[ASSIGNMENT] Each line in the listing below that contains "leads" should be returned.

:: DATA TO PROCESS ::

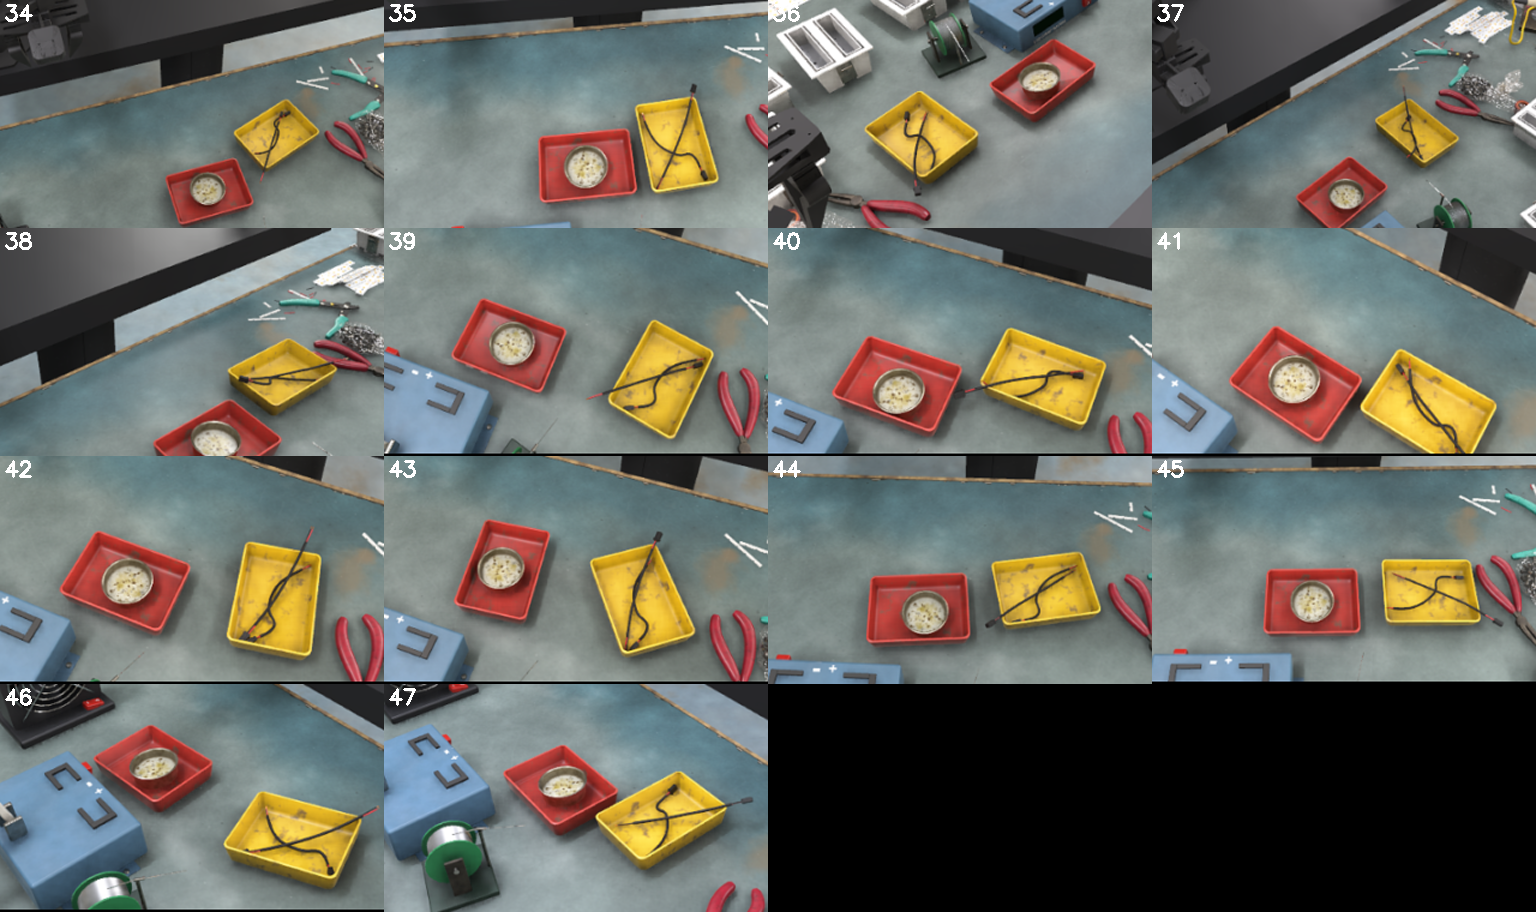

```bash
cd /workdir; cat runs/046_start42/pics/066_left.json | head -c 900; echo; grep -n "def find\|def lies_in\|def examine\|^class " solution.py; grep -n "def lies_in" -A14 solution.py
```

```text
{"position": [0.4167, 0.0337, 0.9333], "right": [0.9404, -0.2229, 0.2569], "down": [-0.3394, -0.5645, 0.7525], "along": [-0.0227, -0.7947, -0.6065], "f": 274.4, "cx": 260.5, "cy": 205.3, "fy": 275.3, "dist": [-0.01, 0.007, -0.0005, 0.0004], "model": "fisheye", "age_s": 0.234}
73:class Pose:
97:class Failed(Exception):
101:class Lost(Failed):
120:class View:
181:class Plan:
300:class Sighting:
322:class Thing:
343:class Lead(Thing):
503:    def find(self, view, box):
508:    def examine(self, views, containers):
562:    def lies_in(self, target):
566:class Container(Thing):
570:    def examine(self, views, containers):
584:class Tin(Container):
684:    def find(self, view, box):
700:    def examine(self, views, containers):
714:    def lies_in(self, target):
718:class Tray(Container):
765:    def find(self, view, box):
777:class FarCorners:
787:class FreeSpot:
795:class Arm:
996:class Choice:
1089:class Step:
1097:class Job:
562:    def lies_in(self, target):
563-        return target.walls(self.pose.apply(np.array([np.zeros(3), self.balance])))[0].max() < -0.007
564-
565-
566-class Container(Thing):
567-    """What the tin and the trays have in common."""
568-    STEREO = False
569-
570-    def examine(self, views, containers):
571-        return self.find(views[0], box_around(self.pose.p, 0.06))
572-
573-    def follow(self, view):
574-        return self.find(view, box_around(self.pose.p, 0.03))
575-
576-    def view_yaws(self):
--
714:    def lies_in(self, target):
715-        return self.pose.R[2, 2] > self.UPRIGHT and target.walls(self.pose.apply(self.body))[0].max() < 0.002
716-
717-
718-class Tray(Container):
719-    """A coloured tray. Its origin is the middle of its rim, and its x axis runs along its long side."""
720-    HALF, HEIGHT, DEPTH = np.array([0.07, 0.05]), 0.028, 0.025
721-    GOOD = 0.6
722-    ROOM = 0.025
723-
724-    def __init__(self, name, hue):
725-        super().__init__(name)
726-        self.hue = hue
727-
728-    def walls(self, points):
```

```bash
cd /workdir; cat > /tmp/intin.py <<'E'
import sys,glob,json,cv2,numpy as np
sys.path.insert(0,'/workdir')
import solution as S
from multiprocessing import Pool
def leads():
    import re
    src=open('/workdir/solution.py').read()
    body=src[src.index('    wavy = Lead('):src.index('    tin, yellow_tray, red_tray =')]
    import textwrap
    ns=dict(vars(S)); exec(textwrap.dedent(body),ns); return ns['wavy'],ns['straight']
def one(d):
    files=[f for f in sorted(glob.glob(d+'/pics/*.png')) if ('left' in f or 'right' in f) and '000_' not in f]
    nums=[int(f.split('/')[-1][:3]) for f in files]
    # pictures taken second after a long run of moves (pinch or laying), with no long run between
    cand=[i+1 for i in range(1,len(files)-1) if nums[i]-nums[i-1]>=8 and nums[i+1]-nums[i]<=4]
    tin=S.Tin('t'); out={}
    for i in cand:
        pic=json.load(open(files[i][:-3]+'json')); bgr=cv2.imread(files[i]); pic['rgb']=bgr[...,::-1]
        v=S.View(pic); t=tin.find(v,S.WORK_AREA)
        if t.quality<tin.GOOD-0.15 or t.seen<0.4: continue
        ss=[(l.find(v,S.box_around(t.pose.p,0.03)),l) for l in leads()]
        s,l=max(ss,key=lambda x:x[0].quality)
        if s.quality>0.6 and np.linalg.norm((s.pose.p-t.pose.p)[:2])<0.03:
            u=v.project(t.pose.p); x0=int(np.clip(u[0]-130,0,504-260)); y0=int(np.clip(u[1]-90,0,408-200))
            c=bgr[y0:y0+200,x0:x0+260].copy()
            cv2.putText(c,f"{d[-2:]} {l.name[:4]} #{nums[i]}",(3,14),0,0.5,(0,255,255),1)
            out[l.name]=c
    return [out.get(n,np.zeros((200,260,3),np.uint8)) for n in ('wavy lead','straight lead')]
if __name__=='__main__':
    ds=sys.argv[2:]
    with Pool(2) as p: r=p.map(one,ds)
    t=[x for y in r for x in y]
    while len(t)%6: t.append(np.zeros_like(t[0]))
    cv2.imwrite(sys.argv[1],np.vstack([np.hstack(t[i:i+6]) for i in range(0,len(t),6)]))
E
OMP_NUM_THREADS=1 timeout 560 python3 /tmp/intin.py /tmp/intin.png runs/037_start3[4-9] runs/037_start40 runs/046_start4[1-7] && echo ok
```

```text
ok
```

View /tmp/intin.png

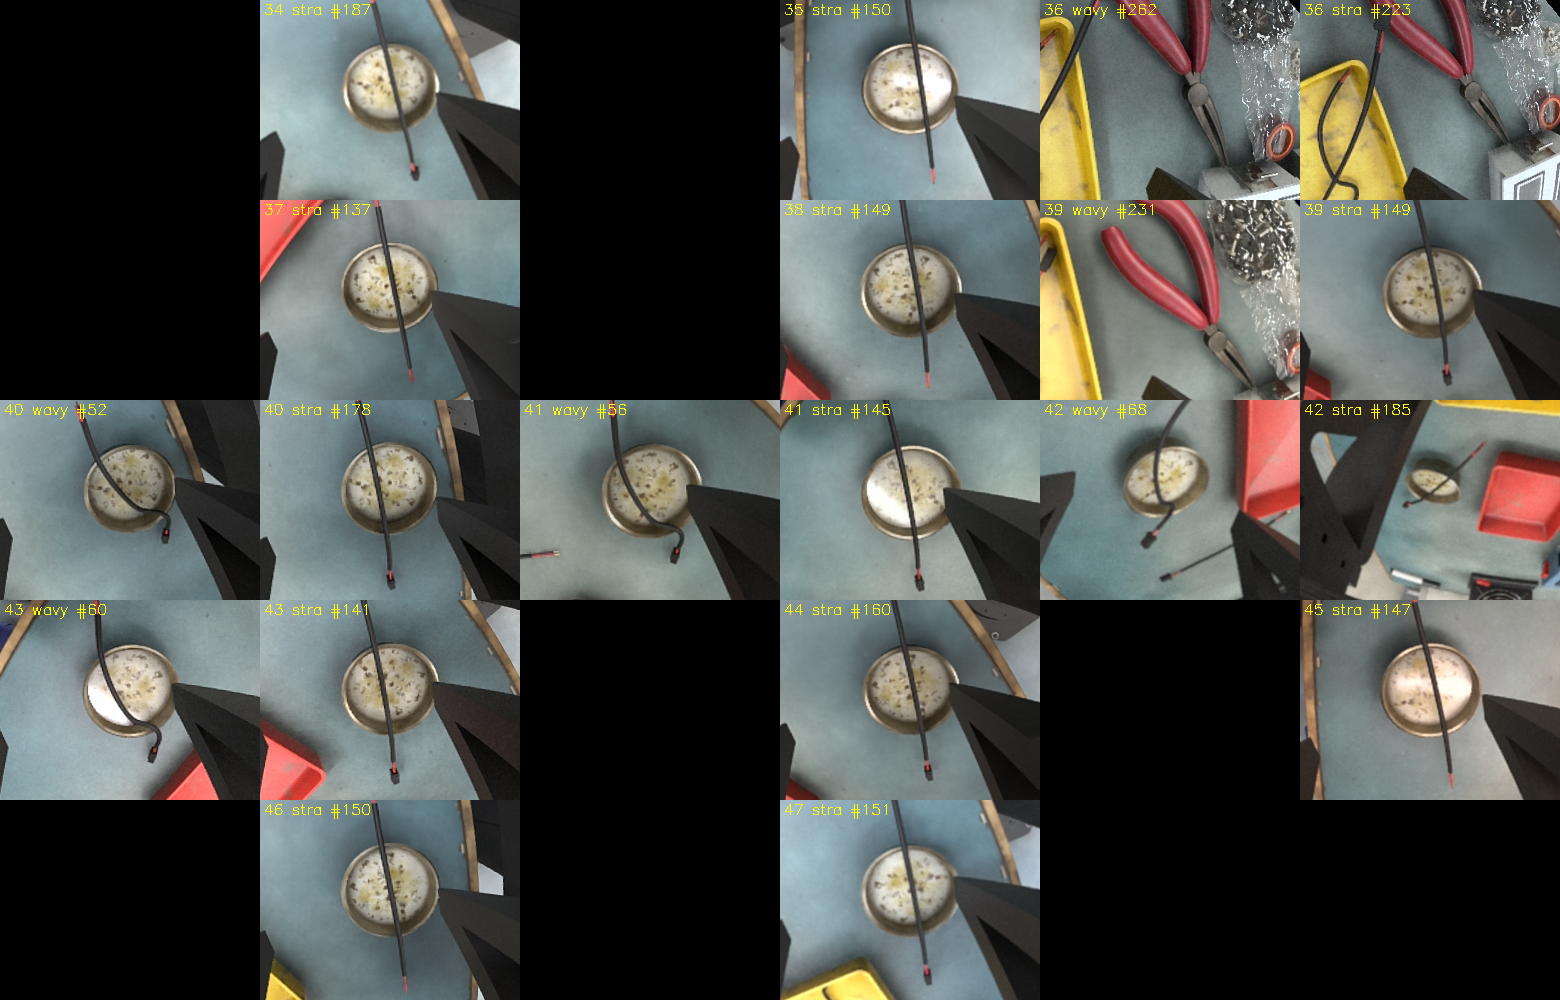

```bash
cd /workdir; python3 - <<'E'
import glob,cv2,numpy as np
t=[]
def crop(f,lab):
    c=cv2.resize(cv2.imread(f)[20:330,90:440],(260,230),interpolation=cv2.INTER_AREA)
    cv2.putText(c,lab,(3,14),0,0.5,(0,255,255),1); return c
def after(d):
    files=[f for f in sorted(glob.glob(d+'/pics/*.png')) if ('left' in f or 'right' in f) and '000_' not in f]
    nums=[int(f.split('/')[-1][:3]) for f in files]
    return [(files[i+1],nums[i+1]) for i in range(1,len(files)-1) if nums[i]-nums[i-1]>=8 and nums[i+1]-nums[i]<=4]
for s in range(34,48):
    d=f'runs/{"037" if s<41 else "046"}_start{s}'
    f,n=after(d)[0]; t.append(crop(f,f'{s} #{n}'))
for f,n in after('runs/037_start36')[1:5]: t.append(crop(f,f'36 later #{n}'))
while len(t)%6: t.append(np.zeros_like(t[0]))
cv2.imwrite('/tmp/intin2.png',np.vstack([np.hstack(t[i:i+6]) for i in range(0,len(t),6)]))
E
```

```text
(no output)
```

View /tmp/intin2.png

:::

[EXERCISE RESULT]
def leads():
        ss=[(l.find(v,S.box_around(t.pose.p,0.03)),l) for l in leads()]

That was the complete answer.